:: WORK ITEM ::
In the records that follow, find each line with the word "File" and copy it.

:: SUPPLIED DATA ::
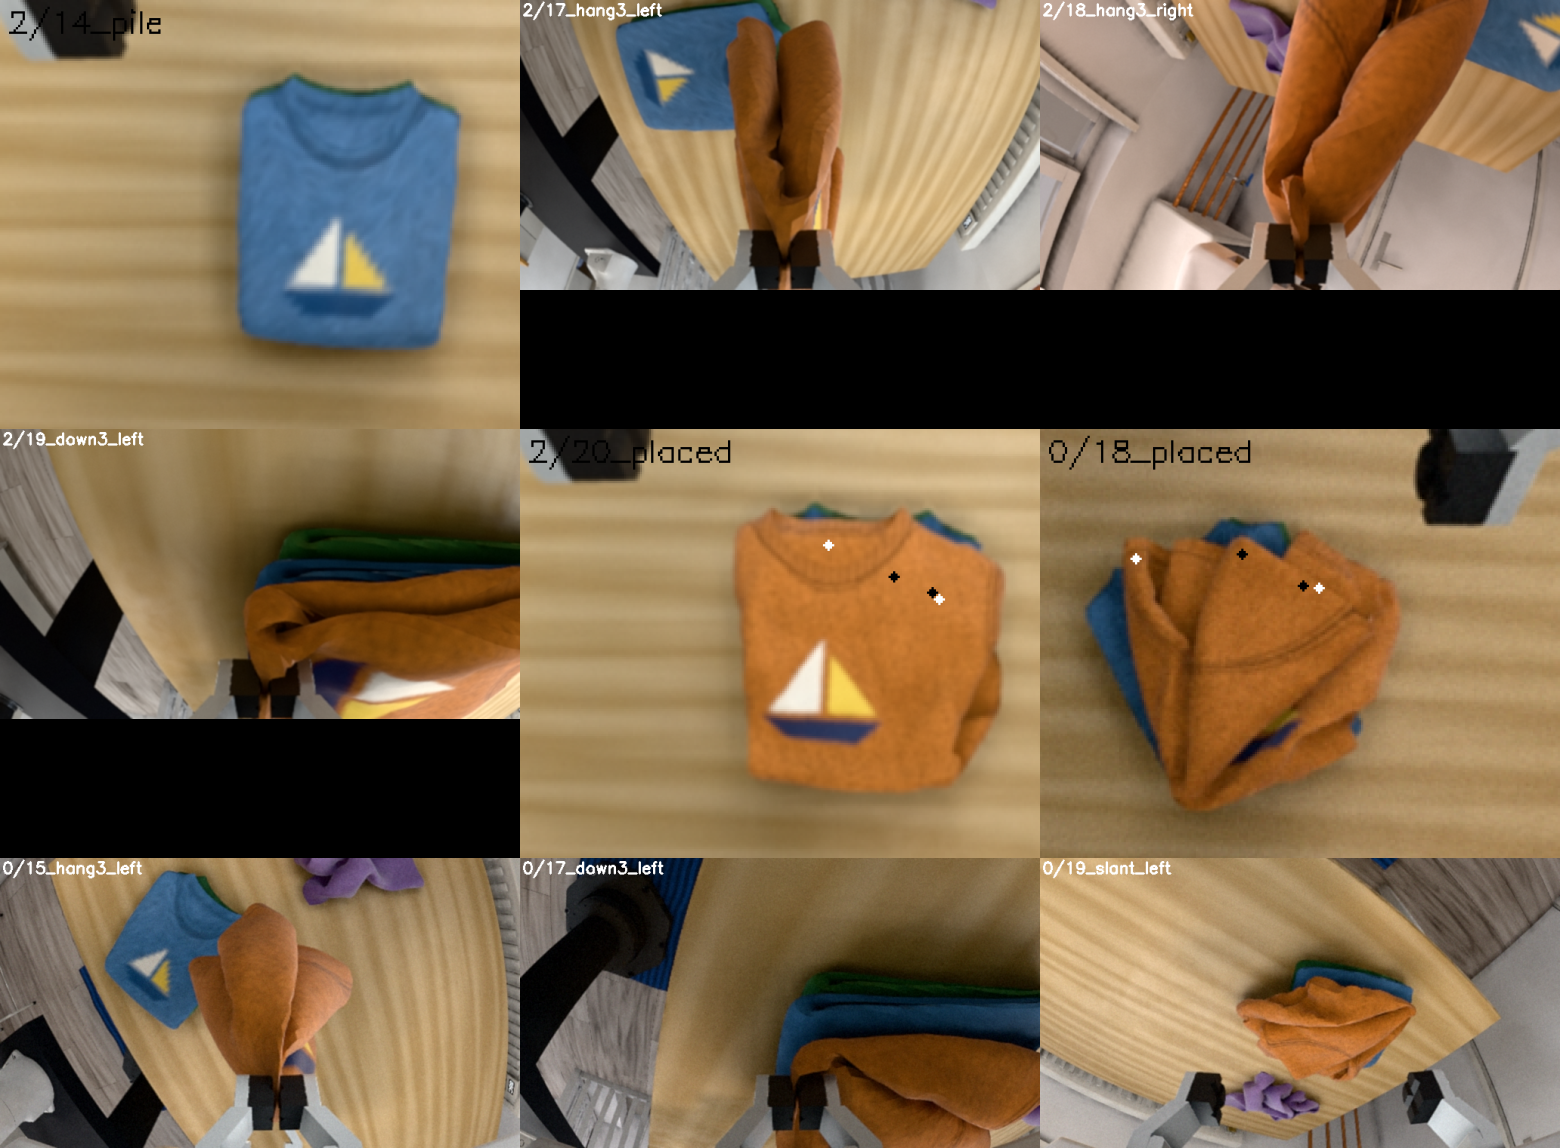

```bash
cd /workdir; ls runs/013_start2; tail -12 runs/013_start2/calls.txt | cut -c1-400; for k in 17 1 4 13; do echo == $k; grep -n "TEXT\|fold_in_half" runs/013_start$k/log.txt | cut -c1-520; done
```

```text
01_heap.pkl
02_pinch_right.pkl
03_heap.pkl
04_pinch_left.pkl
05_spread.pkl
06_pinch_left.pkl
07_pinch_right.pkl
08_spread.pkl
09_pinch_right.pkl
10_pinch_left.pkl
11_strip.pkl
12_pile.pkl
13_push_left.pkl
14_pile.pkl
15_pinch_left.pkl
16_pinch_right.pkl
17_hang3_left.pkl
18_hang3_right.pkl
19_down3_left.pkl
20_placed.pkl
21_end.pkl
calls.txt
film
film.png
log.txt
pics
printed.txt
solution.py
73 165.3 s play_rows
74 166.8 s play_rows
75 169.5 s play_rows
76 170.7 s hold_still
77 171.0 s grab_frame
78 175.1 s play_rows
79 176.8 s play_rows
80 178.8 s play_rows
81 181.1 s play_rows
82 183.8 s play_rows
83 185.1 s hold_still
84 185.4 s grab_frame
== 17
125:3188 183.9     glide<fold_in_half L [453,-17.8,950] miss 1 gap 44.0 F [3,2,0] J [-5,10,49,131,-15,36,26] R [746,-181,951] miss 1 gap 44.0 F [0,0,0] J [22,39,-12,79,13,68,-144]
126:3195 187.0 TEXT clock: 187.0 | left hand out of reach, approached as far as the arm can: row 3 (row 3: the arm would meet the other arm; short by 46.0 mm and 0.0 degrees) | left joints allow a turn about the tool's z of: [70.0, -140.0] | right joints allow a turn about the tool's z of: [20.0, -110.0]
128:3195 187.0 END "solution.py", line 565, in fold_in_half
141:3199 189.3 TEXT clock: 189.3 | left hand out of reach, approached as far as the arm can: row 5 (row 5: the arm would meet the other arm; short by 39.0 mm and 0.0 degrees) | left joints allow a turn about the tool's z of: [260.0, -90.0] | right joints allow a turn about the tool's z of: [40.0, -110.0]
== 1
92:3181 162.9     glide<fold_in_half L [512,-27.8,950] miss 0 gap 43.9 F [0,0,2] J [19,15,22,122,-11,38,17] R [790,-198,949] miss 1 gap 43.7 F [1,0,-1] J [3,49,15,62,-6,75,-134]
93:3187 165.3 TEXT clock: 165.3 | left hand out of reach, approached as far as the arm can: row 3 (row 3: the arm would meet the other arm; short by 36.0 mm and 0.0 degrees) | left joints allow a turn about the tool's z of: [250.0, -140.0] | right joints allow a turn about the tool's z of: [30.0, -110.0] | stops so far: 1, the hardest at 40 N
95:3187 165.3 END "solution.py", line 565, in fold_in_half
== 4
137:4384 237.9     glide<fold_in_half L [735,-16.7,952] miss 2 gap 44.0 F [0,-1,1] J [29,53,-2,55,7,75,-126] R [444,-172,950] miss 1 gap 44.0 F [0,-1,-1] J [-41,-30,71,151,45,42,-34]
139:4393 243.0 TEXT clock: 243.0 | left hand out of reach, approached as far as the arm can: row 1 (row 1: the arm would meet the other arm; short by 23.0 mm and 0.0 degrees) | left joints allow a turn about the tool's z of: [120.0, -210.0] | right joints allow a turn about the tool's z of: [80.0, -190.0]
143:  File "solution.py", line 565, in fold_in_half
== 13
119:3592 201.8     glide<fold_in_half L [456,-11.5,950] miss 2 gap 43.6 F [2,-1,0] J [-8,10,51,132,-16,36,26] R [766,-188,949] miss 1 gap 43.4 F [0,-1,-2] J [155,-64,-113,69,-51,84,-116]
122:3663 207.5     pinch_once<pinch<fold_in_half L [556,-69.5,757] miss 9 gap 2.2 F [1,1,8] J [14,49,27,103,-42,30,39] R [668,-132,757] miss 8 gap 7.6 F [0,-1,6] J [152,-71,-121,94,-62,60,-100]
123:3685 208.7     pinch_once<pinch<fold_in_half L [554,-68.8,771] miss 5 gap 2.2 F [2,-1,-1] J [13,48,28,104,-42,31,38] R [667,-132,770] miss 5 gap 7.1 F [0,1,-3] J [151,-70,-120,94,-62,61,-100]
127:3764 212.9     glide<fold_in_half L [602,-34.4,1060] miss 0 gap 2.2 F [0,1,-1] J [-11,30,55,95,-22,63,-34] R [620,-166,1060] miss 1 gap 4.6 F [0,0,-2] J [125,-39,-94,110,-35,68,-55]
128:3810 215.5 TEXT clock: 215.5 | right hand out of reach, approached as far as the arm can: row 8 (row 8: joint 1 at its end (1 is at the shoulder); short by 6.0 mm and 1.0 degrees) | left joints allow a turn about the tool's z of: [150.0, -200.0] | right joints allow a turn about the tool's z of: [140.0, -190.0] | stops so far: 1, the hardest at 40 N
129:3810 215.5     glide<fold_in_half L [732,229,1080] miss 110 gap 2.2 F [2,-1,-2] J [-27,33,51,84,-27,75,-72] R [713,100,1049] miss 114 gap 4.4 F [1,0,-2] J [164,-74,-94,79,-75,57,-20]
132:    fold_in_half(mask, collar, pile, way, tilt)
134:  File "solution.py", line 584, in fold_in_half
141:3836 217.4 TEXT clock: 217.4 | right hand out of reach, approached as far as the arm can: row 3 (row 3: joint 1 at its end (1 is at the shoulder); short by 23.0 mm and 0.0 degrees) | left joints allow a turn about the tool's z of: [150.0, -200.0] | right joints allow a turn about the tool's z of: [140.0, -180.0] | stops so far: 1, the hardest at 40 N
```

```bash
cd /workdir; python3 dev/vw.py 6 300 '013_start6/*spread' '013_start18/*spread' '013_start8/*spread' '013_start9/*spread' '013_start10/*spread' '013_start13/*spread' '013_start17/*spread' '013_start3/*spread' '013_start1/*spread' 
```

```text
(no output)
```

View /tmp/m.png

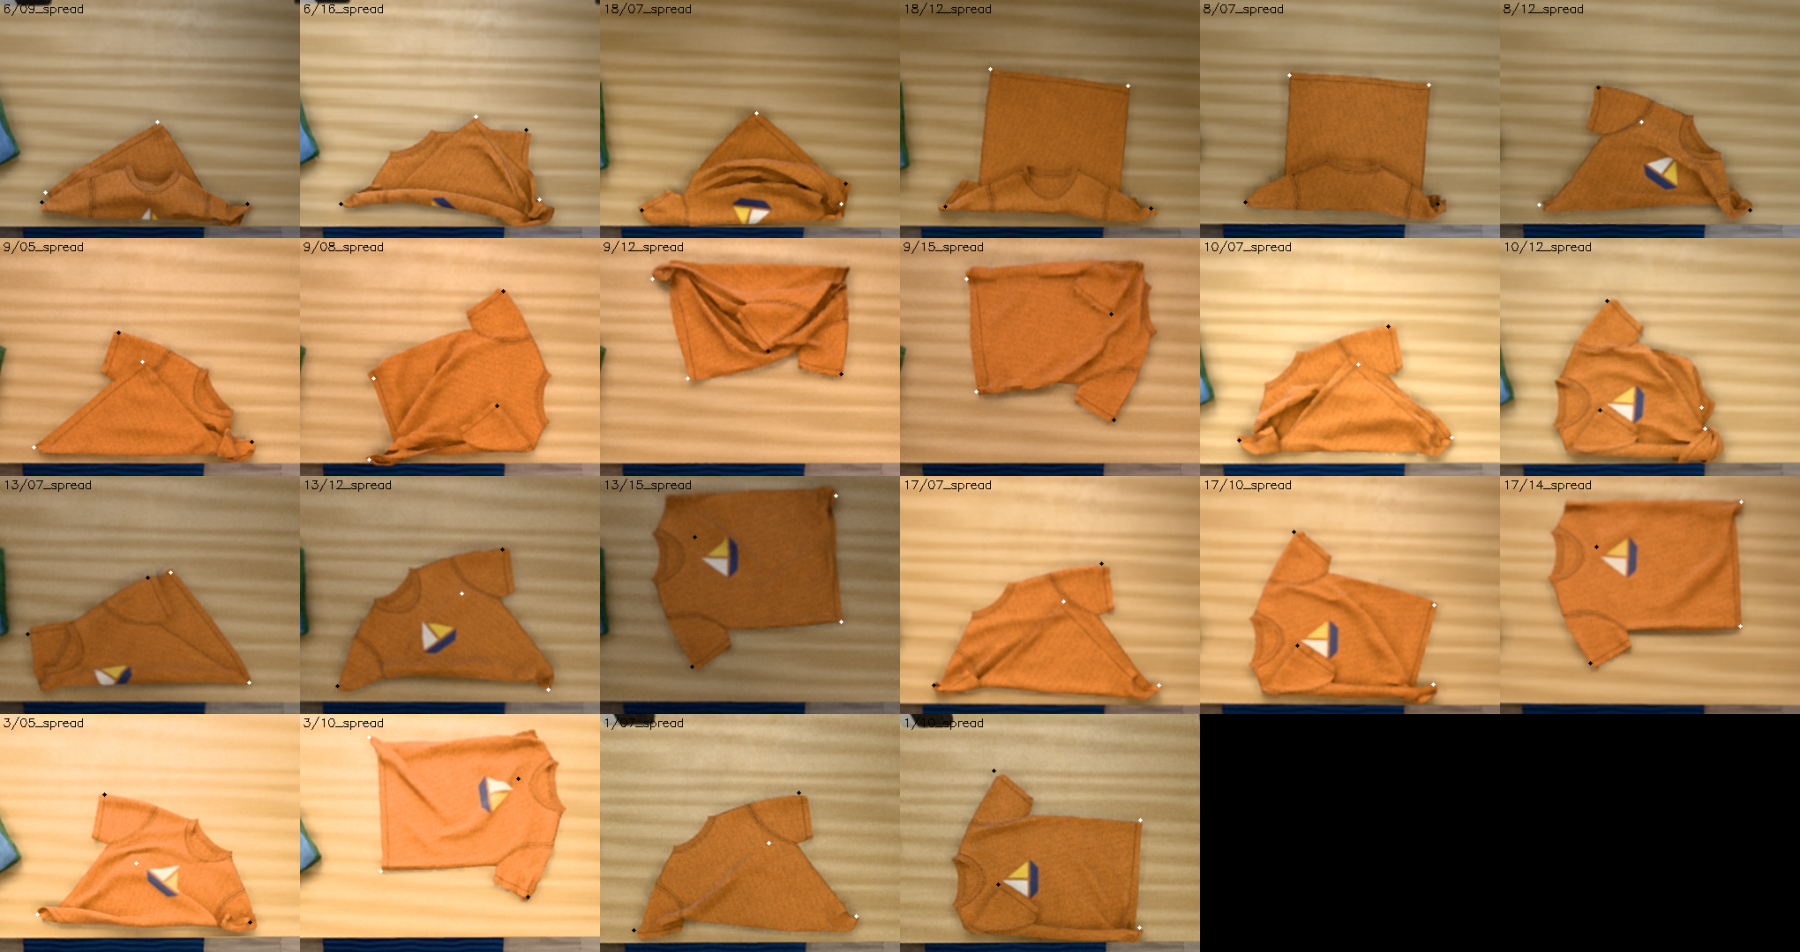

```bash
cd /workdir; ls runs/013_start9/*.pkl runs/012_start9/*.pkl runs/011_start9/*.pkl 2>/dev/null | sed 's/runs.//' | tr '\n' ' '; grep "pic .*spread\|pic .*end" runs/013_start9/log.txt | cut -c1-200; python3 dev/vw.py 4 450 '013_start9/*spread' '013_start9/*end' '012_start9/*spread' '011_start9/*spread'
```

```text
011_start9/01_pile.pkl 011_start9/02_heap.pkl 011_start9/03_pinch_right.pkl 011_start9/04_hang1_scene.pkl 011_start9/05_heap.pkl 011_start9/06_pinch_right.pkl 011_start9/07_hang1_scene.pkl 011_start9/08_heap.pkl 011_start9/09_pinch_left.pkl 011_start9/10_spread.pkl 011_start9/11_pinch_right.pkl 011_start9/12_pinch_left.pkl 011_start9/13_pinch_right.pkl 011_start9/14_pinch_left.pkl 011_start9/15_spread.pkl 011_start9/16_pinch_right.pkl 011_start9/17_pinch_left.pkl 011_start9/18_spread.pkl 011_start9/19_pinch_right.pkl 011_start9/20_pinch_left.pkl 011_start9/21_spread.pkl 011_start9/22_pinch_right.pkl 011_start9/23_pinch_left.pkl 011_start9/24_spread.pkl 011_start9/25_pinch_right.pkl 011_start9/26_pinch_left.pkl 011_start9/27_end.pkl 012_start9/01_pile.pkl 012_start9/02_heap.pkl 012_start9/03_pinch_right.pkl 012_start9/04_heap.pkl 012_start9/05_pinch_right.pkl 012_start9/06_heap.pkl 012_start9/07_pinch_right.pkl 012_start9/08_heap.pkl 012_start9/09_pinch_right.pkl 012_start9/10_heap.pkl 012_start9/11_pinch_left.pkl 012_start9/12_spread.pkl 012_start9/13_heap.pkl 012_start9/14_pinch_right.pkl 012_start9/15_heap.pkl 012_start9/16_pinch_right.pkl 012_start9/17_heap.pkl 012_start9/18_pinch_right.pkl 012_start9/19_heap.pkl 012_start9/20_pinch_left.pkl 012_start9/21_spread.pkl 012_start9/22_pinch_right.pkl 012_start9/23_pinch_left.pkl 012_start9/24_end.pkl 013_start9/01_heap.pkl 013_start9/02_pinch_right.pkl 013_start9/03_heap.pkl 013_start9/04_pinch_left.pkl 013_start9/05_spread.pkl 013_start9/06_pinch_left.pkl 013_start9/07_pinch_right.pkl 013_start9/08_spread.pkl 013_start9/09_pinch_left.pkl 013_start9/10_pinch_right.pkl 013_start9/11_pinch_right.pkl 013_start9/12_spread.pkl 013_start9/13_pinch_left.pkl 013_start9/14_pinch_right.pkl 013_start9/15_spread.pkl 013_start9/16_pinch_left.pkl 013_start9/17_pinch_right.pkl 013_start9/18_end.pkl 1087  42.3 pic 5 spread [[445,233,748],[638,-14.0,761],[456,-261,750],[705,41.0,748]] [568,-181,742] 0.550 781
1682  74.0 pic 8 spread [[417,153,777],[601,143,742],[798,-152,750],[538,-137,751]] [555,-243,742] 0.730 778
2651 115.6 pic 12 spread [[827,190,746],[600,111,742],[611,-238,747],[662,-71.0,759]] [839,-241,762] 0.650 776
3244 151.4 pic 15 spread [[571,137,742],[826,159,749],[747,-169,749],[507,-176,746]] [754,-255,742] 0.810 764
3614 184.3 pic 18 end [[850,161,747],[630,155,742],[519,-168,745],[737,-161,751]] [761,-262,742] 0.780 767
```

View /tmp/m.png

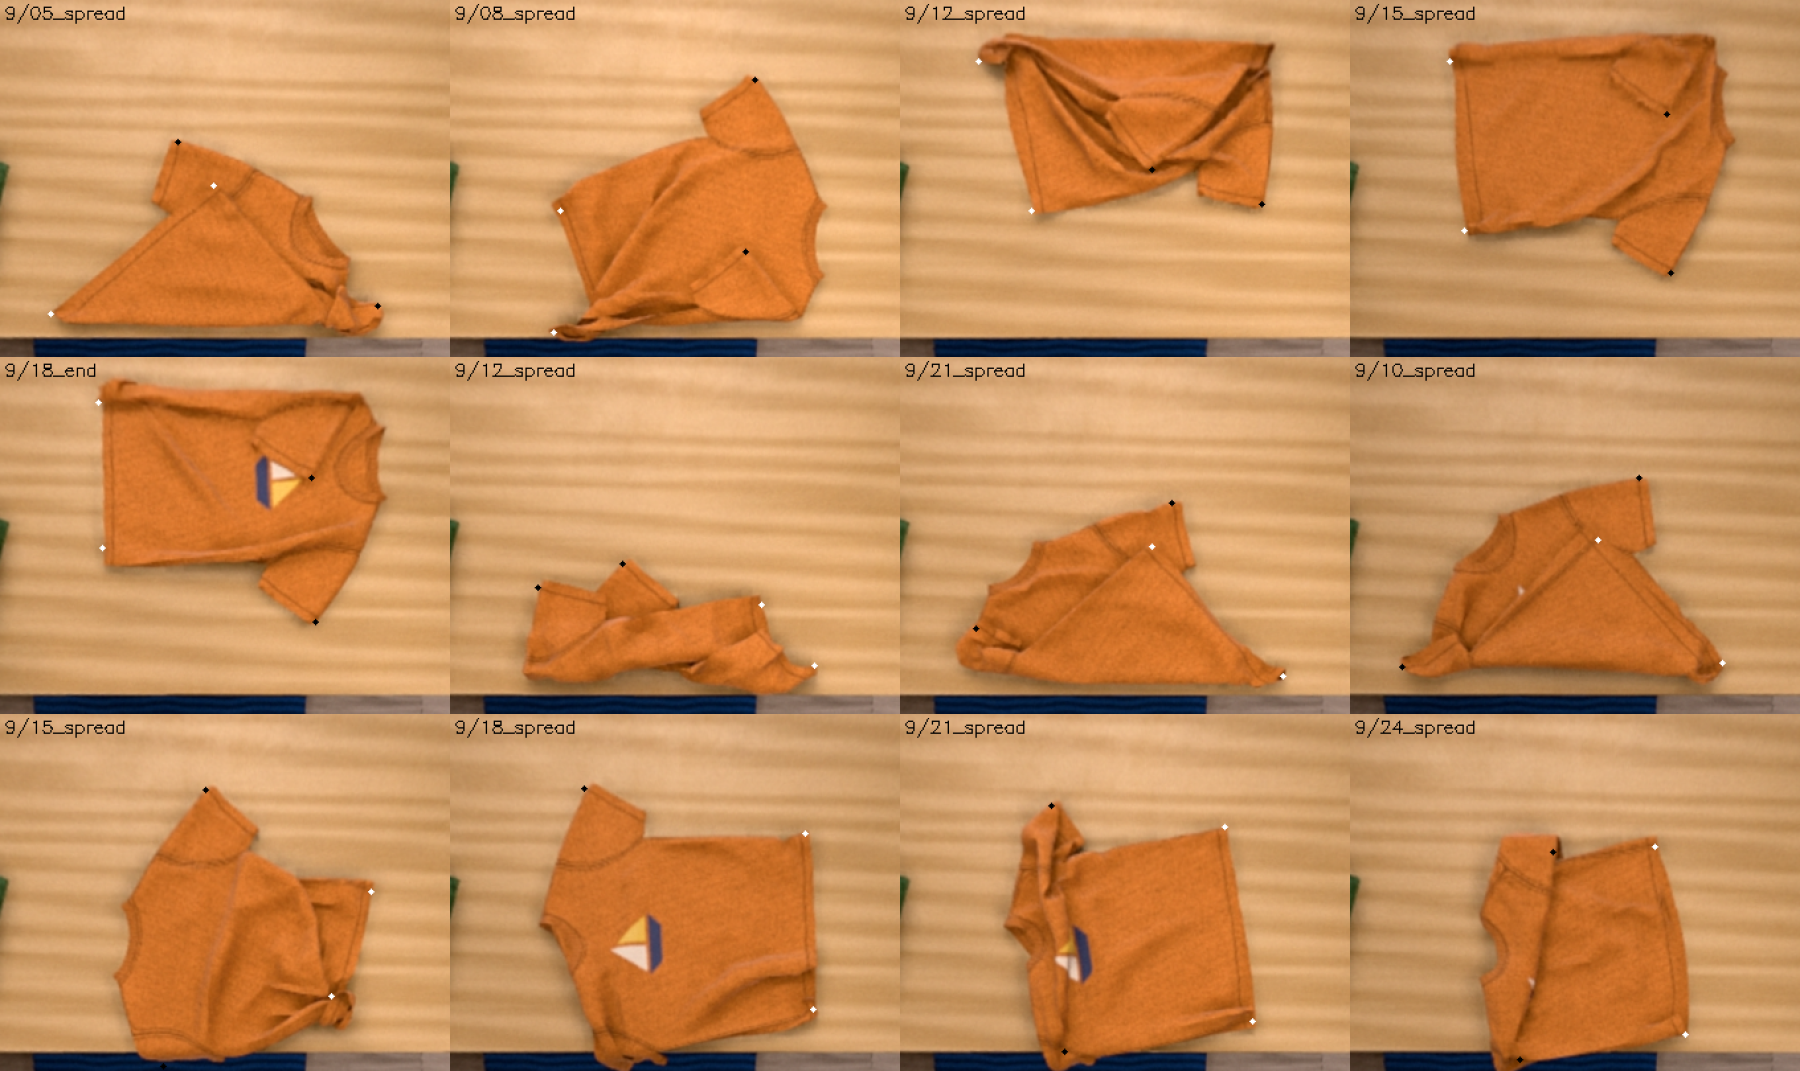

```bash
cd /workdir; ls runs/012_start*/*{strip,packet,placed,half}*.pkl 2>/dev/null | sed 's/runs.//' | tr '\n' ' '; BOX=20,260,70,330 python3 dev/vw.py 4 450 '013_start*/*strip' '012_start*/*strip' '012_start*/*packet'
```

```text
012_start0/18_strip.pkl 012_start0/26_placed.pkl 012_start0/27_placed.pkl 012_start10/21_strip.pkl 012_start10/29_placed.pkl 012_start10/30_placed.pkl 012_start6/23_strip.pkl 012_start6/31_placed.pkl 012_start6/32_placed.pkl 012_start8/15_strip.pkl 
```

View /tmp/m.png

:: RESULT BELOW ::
143:  File "solution.py", line 565, in fold_in_half
134:  File "solution.py", line 584, in fold_in_half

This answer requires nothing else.